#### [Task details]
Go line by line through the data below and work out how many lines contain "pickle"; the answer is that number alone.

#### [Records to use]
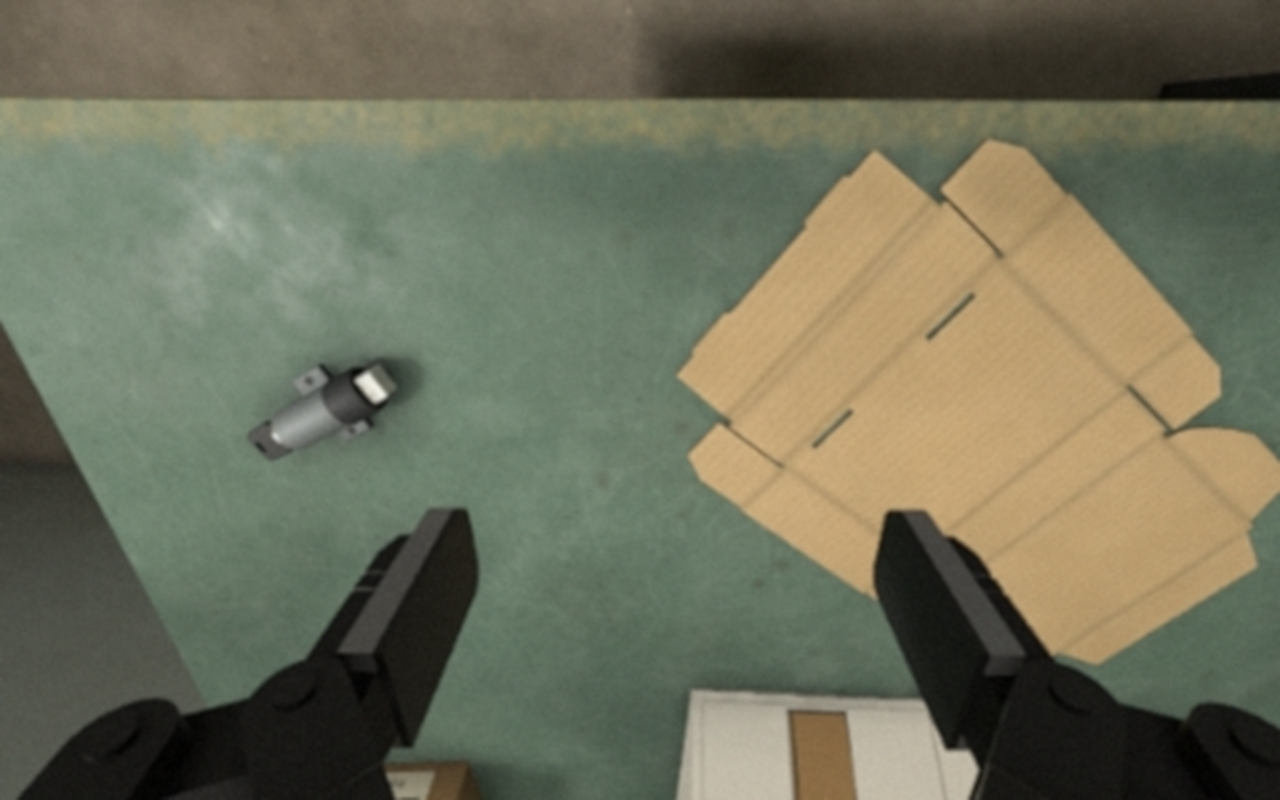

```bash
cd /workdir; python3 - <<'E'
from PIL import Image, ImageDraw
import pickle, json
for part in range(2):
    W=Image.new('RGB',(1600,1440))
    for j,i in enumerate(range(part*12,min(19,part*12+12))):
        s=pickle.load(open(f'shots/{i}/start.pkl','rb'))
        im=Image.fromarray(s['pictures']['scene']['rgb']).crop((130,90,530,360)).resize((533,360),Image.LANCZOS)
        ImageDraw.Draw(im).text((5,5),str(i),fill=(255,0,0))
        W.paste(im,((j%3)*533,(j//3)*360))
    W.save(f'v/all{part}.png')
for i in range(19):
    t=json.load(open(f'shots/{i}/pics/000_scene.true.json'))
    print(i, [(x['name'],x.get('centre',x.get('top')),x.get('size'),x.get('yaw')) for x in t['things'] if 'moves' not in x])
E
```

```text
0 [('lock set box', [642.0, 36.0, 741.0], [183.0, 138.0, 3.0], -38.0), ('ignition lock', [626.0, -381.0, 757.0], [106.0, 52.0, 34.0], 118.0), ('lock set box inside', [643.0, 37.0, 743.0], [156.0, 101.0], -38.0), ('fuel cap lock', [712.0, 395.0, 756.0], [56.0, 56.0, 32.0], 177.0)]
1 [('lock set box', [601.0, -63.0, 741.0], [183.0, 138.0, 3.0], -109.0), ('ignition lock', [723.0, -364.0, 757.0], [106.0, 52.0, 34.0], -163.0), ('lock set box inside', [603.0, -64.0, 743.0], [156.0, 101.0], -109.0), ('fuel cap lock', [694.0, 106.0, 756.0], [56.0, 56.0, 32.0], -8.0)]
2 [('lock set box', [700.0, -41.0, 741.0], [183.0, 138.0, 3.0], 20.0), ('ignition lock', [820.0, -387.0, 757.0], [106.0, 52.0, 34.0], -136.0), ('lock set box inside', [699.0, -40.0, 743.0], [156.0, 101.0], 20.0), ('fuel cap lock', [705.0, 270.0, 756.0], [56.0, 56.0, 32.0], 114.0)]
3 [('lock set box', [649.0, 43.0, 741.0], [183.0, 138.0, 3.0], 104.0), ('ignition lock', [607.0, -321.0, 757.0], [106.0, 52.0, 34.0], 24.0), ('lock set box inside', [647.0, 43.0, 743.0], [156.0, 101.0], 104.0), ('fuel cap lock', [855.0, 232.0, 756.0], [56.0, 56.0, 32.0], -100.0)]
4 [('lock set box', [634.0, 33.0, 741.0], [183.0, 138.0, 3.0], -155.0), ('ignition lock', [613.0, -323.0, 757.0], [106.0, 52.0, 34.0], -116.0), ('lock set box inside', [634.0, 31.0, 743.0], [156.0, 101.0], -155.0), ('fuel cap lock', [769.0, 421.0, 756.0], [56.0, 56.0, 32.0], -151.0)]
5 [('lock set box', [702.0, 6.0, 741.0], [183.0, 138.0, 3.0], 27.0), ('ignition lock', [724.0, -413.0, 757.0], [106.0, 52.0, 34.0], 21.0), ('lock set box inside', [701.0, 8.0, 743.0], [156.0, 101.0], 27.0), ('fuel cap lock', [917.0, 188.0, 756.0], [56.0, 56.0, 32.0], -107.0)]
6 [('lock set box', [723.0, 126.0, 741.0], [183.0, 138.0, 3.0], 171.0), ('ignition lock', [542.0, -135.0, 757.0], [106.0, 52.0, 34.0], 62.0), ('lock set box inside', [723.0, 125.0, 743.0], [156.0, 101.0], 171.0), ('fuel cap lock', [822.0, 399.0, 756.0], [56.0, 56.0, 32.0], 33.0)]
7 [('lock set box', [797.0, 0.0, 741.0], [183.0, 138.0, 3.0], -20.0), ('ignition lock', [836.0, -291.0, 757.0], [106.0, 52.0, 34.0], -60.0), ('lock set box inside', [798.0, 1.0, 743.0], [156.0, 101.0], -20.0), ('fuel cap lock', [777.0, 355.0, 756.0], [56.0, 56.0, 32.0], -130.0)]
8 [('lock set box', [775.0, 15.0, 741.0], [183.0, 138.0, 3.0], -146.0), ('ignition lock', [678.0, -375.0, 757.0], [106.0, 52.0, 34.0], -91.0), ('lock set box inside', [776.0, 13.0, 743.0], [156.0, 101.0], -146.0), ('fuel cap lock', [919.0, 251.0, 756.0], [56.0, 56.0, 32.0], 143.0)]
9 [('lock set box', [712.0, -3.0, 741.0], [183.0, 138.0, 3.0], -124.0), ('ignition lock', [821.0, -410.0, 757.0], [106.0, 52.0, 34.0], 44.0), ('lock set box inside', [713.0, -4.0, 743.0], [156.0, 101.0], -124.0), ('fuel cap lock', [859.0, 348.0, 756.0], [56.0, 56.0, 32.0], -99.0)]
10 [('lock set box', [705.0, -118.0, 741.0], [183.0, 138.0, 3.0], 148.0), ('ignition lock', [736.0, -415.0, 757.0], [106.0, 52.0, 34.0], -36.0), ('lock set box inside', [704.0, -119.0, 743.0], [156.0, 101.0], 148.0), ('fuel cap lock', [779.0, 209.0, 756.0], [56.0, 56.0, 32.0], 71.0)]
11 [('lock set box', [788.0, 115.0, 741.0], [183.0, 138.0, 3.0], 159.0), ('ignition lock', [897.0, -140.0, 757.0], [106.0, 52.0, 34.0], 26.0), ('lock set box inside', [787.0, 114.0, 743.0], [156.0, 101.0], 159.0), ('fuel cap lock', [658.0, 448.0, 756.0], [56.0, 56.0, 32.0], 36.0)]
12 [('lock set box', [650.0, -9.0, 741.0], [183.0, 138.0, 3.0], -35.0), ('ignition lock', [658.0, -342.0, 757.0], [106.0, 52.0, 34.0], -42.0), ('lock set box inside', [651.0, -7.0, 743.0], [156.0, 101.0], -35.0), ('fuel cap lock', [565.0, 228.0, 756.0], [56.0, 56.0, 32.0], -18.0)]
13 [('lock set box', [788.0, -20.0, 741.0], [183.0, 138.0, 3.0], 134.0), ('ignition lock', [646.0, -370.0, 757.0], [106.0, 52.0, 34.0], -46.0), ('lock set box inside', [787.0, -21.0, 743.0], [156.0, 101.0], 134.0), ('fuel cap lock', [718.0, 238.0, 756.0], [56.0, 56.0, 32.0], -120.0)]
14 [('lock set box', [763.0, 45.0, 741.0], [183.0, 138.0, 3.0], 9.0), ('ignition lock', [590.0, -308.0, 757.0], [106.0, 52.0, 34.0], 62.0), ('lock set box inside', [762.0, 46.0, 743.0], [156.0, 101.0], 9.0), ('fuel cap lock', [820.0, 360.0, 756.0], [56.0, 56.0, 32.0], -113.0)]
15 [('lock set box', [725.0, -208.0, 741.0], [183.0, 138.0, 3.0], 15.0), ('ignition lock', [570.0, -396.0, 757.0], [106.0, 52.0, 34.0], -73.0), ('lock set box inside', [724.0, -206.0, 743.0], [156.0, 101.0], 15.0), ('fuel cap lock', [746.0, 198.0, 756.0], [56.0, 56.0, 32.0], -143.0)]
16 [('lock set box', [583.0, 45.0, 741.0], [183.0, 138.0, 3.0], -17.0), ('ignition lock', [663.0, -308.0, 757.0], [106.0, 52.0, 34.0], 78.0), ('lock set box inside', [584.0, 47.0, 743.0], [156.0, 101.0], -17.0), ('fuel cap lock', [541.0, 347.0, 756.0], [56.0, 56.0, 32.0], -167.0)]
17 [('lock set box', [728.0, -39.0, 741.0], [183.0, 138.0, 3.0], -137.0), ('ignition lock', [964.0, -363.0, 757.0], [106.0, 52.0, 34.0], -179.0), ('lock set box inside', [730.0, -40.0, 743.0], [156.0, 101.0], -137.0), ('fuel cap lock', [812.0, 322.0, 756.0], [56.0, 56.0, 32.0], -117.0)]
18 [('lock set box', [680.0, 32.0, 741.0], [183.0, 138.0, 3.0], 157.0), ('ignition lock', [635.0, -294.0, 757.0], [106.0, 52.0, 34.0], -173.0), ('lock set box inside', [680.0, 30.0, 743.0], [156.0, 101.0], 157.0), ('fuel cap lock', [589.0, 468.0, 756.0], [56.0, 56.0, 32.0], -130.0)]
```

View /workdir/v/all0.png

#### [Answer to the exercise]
2